It is still unclear why patients who should respond to anti–interleukin-5 therapies do not, noted Anne Reihman, MD, Division of Pulmonary Sciences and Critical Care Medicine, University of Colorado.
We’re trying to uncover why patients who should respond to anti–interleukin (IL)-5 therapies do not. Some patients just don’t have a good clinical response to these drugs, noted Anne Reihman, MD, third-year pulmonary and critical care fellow, University of Colorado, Division of Pulmonary Sciences and Critical Care Medicine, prior to this year's CHEST meeting.
Transcript
How will you address the importance of anti–IL-5 therapy failure in patients with severe eosinophilic asthma?
The anti–IL-5 therapies we'll be discussing refer to the biologic therapies that are currently approved for management of severe eosinophilic asthma, and specifically, the drugs that we're talking about are mepolizumab, reslizumab, and benralizumab. These drugs work by blocking molecules along the IL-5 inflammatory pathway, which is involved in eosinophilic production and activation.
While these drugs have been shown to be very helpful in many patients with severe eosinophilic asthma, more recently, we've noticed that there's a group of patients that, though they look like they should be the correct phenotype to respond to these drugs, don't actually have a good clinical response and continue to have asthma exacerbations and symptoms despite initiation of these drugs.

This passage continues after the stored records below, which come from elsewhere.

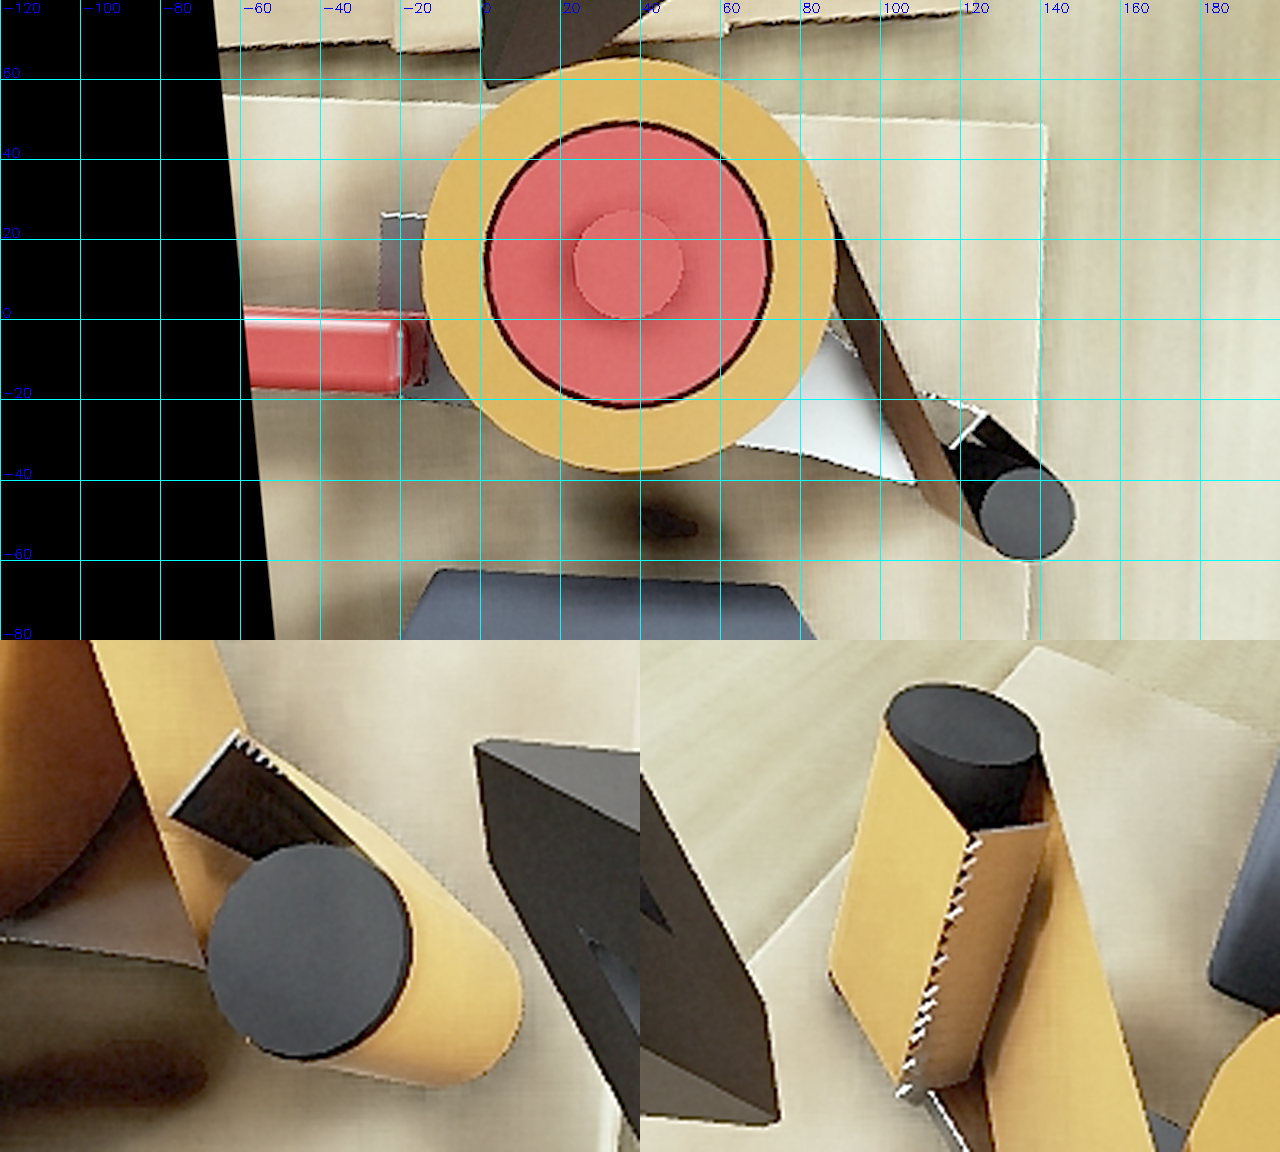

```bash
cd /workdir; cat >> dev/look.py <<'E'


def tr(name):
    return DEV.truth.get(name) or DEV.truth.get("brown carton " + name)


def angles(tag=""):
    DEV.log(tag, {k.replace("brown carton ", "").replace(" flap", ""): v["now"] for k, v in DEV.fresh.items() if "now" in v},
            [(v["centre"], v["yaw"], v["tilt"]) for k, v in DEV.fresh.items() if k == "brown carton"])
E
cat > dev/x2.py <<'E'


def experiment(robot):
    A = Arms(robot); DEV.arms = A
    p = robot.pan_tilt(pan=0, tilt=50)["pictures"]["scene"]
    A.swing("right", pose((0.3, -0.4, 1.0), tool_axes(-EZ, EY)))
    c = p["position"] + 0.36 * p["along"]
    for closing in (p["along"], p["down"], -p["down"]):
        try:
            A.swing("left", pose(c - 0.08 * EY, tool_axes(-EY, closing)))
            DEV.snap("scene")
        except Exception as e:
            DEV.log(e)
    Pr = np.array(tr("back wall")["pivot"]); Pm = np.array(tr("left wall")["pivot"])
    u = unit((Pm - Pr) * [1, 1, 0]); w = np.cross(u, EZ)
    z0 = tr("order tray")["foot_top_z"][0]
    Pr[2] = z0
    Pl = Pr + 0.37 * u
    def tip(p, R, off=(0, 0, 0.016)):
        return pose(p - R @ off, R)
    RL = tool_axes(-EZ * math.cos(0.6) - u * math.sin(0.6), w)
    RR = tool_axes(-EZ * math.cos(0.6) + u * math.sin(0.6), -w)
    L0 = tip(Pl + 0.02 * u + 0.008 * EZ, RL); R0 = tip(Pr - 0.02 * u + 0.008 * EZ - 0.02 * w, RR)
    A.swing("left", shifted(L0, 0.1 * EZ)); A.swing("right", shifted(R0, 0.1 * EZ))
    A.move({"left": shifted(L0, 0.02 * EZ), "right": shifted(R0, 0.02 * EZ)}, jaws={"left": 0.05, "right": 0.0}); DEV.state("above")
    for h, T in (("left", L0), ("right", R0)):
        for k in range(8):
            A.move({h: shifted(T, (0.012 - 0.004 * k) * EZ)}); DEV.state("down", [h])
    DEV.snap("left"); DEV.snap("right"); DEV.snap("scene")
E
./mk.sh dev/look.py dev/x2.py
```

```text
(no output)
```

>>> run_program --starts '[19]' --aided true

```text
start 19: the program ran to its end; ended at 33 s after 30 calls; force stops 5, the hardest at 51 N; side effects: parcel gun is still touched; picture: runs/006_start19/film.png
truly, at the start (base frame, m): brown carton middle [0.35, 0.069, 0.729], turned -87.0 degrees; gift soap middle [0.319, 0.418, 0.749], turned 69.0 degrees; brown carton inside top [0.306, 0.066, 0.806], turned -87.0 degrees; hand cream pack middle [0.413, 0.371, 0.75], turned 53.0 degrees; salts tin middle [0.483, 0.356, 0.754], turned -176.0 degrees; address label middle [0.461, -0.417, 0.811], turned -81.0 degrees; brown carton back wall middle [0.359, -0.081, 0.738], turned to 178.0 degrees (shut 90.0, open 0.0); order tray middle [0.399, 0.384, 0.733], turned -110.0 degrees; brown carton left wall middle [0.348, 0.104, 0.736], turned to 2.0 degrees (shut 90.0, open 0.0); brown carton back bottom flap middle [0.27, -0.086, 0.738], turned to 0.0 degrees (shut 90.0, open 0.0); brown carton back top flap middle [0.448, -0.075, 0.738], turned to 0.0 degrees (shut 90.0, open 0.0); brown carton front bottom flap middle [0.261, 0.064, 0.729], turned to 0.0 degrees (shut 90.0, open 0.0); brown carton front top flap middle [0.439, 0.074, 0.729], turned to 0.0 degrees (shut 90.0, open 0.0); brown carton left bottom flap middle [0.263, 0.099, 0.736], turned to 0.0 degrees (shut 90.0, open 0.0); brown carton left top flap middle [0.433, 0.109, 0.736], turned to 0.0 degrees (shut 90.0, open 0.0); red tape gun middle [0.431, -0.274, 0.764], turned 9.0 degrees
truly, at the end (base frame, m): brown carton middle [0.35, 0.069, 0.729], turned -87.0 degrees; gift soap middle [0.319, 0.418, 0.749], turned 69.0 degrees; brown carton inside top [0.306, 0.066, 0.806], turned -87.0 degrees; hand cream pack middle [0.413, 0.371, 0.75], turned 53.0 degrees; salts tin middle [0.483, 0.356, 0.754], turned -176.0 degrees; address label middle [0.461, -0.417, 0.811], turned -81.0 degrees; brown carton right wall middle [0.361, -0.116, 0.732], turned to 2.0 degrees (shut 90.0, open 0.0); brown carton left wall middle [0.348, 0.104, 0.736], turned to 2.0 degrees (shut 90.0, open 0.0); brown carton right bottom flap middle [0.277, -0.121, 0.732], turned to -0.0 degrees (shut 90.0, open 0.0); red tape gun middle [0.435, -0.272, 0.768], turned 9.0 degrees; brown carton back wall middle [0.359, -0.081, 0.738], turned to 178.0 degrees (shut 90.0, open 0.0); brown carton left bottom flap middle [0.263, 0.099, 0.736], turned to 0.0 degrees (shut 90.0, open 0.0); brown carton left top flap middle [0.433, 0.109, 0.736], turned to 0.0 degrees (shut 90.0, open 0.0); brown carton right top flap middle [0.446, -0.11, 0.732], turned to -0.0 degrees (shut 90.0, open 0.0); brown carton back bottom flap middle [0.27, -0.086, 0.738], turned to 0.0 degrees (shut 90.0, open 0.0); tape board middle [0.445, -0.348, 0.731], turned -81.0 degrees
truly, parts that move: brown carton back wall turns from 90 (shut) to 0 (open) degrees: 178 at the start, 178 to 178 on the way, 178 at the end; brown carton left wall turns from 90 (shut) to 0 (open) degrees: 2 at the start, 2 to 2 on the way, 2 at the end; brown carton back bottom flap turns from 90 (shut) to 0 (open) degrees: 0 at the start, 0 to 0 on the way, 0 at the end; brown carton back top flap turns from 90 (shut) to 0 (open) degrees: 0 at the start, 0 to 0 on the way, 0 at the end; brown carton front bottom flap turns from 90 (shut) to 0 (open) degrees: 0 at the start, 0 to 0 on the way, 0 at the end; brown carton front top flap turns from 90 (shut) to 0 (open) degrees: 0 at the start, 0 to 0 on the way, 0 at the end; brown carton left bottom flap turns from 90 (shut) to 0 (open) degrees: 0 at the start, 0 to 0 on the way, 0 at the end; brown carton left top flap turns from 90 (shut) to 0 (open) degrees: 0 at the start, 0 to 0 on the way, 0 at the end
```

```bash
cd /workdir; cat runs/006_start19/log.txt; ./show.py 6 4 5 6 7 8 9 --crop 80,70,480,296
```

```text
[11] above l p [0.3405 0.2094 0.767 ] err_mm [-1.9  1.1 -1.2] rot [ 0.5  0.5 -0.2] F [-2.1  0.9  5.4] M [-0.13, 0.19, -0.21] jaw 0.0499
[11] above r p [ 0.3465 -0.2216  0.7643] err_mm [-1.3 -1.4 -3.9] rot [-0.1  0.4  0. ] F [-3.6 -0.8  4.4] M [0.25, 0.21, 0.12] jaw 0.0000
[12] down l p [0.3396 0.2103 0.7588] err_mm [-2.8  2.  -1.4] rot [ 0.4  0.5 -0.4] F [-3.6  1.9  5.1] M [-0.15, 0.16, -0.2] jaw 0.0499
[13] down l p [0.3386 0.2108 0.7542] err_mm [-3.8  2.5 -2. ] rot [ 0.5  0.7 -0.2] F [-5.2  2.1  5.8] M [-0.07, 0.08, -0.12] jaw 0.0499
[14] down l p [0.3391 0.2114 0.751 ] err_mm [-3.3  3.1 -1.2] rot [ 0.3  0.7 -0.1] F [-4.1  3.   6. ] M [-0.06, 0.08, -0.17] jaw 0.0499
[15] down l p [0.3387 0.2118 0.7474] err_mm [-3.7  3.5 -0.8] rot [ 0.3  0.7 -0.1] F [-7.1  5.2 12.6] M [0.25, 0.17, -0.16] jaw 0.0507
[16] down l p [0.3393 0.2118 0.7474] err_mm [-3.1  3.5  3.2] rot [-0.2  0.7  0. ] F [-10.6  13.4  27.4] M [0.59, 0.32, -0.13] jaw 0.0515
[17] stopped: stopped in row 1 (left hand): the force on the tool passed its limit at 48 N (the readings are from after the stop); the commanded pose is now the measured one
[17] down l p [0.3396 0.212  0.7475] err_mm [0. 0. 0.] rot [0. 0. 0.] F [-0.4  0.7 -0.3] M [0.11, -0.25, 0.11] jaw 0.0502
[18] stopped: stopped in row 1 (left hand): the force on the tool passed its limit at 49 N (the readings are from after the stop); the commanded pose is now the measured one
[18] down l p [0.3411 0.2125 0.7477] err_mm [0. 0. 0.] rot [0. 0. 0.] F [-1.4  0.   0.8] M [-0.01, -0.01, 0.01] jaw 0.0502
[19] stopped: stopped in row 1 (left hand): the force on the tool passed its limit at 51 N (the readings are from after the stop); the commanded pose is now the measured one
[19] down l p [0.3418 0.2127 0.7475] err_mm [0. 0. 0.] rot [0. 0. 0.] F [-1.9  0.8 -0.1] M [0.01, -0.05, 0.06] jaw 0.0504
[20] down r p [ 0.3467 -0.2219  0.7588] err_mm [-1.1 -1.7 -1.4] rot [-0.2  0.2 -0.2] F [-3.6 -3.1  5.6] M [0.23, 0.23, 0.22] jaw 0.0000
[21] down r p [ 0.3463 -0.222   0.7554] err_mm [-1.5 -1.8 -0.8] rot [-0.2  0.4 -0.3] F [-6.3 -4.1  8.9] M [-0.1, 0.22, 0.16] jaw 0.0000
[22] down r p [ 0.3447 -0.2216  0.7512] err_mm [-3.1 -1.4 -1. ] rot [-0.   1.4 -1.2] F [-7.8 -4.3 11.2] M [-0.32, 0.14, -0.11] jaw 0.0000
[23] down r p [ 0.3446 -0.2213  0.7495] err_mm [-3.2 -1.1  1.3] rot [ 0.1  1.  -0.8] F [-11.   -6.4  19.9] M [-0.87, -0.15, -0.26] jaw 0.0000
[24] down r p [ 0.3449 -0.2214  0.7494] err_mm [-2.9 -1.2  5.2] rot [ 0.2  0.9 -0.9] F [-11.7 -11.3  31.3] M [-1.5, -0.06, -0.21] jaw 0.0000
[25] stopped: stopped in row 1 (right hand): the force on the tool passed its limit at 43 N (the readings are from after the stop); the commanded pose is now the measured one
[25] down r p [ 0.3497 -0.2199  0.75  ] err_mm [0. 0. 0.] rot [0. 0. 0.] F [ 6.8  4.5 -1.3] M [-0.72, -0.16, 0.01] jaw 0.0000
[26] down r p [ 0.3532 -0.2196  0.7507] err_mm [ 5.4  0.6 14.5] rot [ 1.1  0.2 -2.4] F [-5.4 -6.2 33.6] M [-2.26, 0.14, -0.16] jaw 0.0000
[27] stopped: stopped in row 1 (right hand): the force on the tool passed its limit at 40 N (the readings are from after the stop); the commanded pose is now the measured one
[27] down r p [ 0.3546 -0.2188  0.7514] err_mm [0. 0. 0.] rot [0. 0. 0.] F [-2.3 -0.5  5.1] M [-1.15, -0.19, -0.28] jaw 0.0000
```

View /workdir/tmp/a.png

And so it's this group of what we call nonresponders that were really interested in studying at the University of Colorado and kind of are the basis of what I'll be talking about [October 20 at CHEST]. So, I'll be discussing the current data around patients who don't respond to anti–IL-5 therapies.
And I'll preface this by saying that there's not a whole lot of data out there right now, but I will try and cover the current predictors of anti–IL-5 therapy response that we know about, as well as try and discuss some of the predictors that we're looking into, and then discuss possible mechanisms that may be driving anti–IL-5 therapy failure.